Personnages de roman : quand l’action devient l’héroïne du récit

Et si les personnages de fiction n’étaient, en définitive que secondaires. Si Aristote avait raison. Si l’action, la praxis, était l’alfa et l’oméga de la fiction littéraire. Il faudrait alors convenir que les personnages ne sont utiles qu’à partir du moment où ils servent l’action. Voyons cela cela
Quand l'action prend le pas sur les personnages, c'est de personnages dont on parleQuand l'action prend le pas sur les personnages, c'est de personnages dont on parle

Dernier volet de notre exploration des personnages. Bien sûr,on aurait pu en dire beaucoup plus, car le sujet est « infini ». Rappelons que c’est l’ami Norin Antall qui nous a inspiré l’ouverture de ce passionnant dossier et ses différents thèmes. C’est donc lui qui (de manière implicite !) est chargé de conclure ce travail, ou, pour reprendre une terminologie plus antallienne : de plier les gaules.

>> Comment se définit l’action selon Aristote ?

Dans la poétique d'Aristote, "l'action" (praxis en grec) occupe une place centrale.

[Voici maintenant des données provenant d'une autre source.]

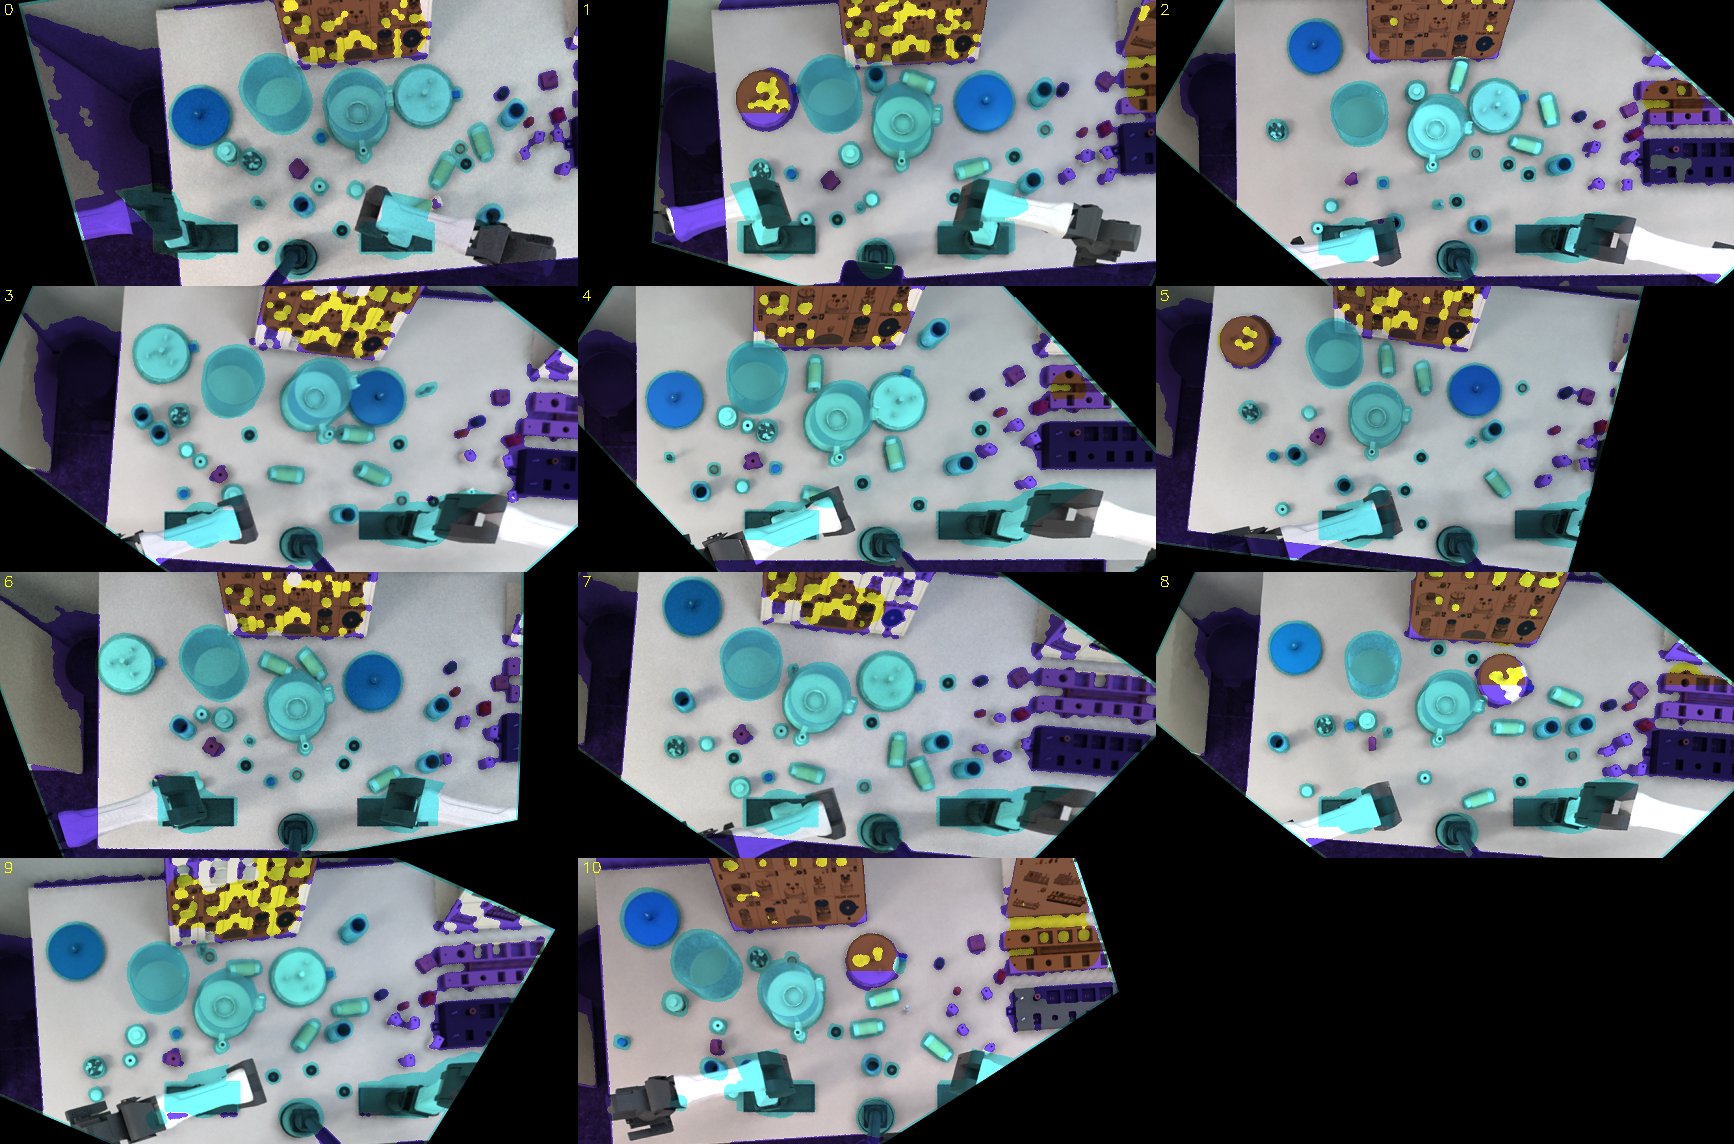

Pour Aristote, l'action est la caractéristique fondamentale de toute œuvre dramatique, les personnages ne sont que les instruments de la dramaturgie
Pour Aristote, l'action désigne l'intrigue ou la trame de l'œuvre dramatique. C'est l'enchaînement des événements qui constitue le cœur de la pièce.

Il affirme que :
- L'intrigue doit être structurée de manière à former un ensemble harmonieux, sans éléments superflus ou incohérents,
- L'action doit être progressive, elle doit avancer de manière à susciter l'intérêt et l'émotion du spectateur,
- Elle doit comporter un développement, une évolution des événements et des personnages au fil de la pièce.

Aristote valorise les intrigues complexes, où les différents éléments s'imbriquent de façon intelligente et où les rebondissements sont nombreux, sans pour autant perdre de vue la cohérence d'ensemble.
L'action doit avoir une finalité, c'est-à-dire qu'elle doit conduire à un dénouement qui donne un sens à l'ensemble de l'œuvre. Ce dénouement peut être heureux ou malheureux, mais il doit être nécessaire et plausible compte tenu des événements précédents.
En résumé, pour Aristote, l'action est essentielle pour susciter l'intérêt et l'émotion du spectateur.

De nos jours,
Voici la praxis en action chez Olivier Norek (incipit de Surface)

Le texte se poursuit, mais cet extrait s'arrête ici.